As mentioned earlier, the electrical hardware was very similar to the hardware created for Lab 5, which was a Digital Thermometer with a fan. The part of interest to us was the fan side of the hardware, since the fan used in that lab was essentially a DC motor, and functioned similarly to the motors we planned to use for this project. The motors, like the fan in Lab 5, required optoisolator circuits to protect the microcontroller circuit from the high-voltage power supply. This was especially important since each motor runs on a 19V supply, and pulls 1.6A of current when running, and the microcontroller must be protected from any back-EMF generated by the motor while it switches on and off. To provide power to the motors, we used Matt’s 19V laptop power supply. We constructed two optoisolator circuits, like the ones from Lab 5, on small solder boards and mounted them to each end of our hardware stand.
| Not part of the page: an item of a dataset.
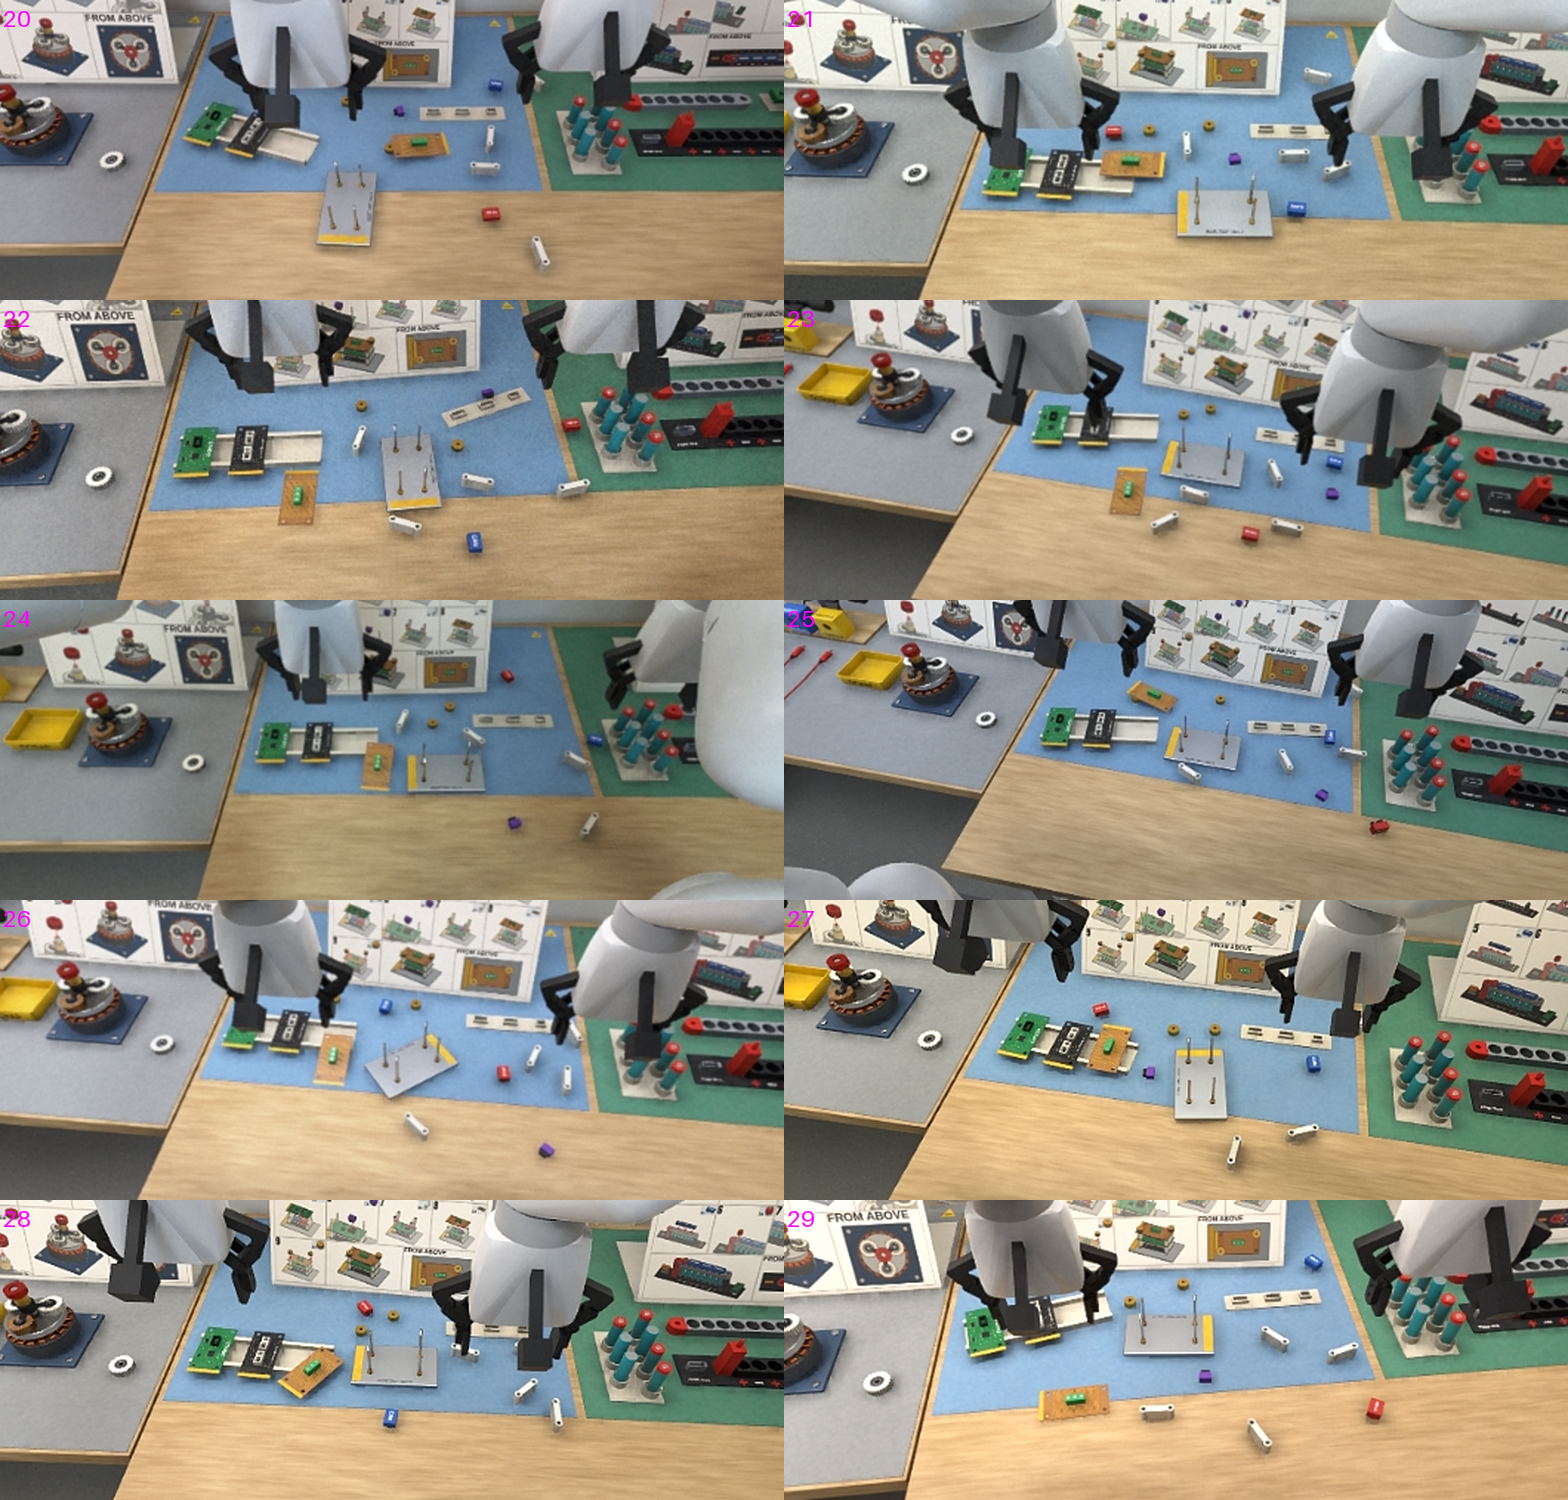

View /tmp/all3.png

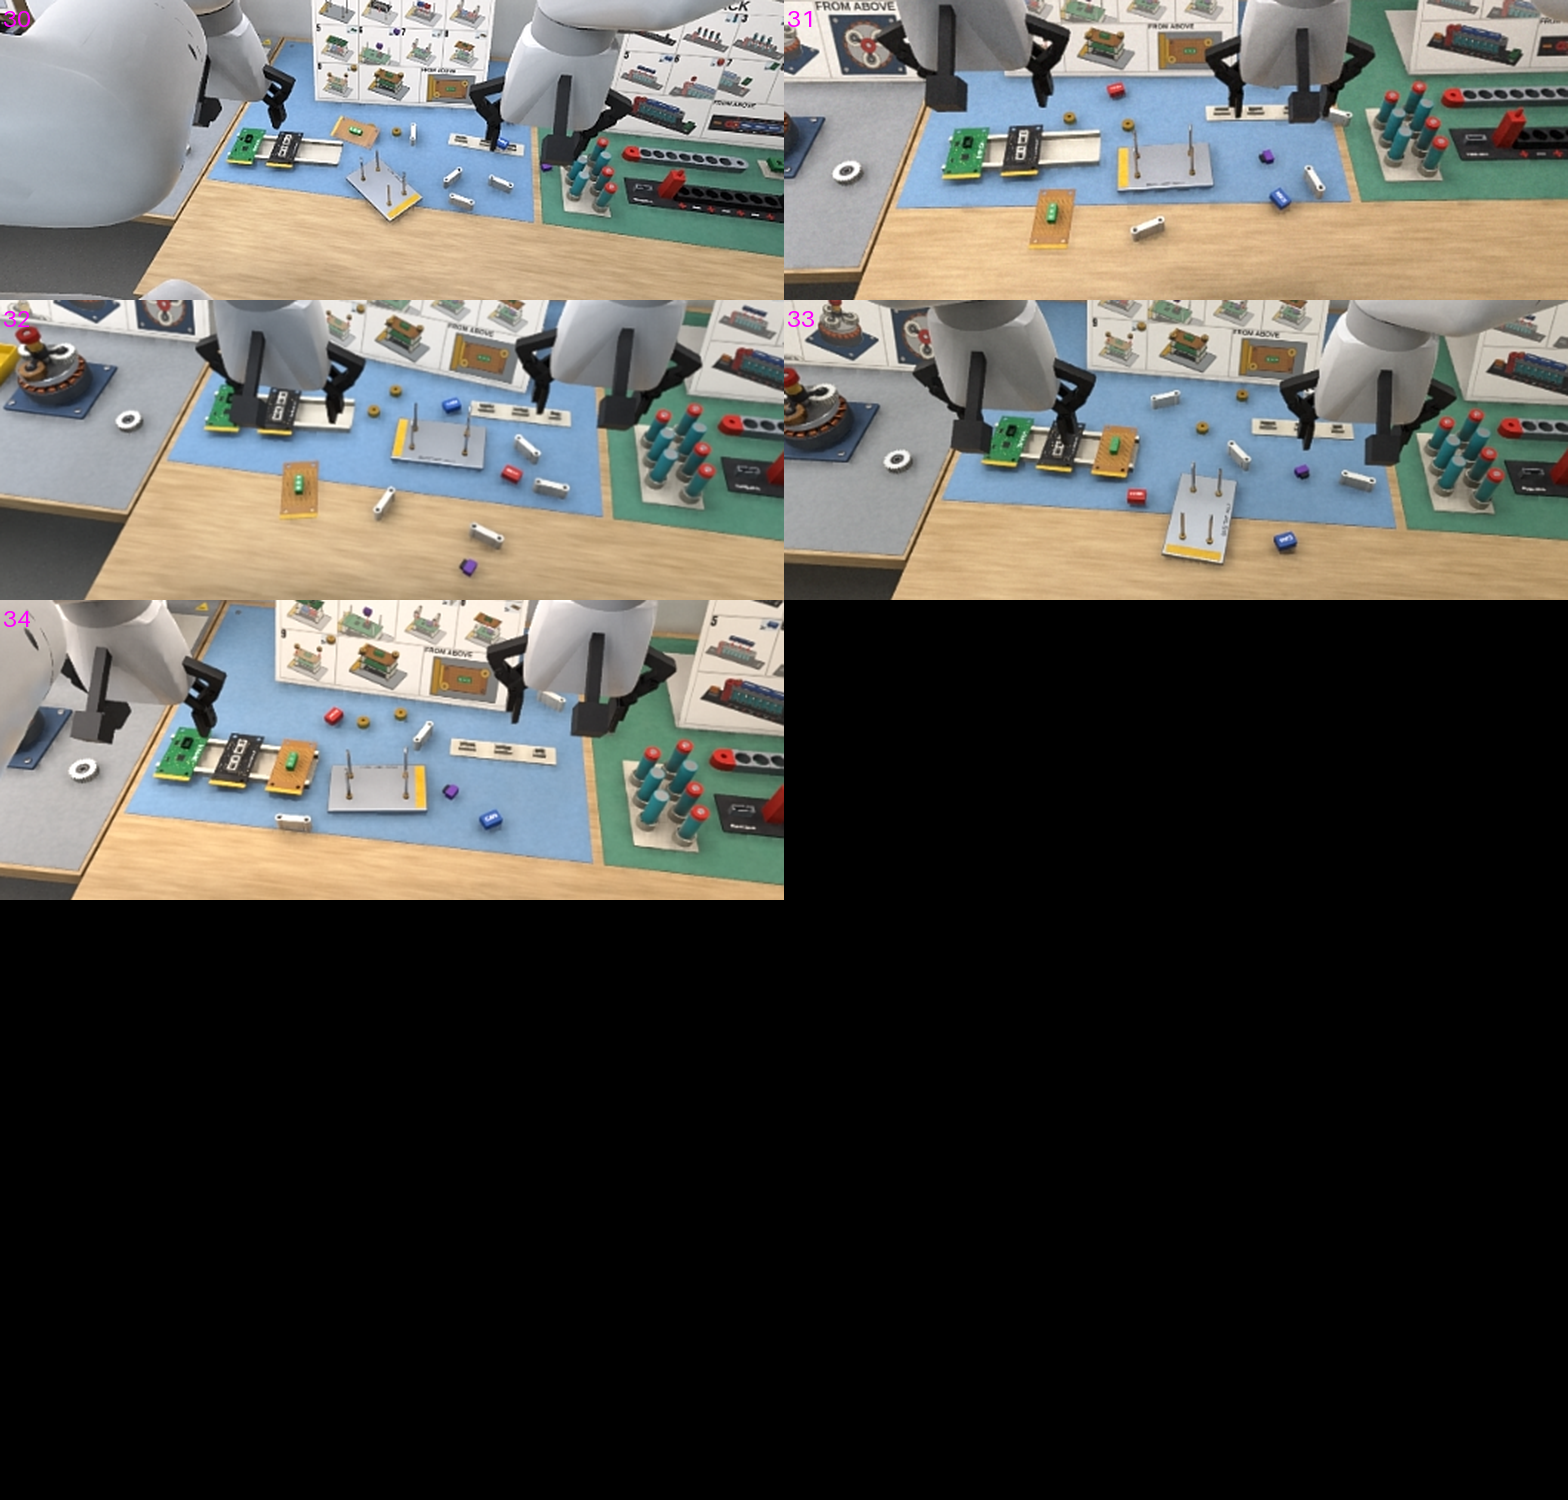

The schematic for these circuits, as well as the pin outs for the various components of the circuits, can be seen in Appendix 2. The only notable change we made to the original Lab 5 circuit shown in this schematic, was to completely disconnect the base connection of the BJT in the optoisolator chip (Pin 6) from the rest of the circuit. This essentially creates infinite resistance for the resistor that does not have a value marked in the schematic.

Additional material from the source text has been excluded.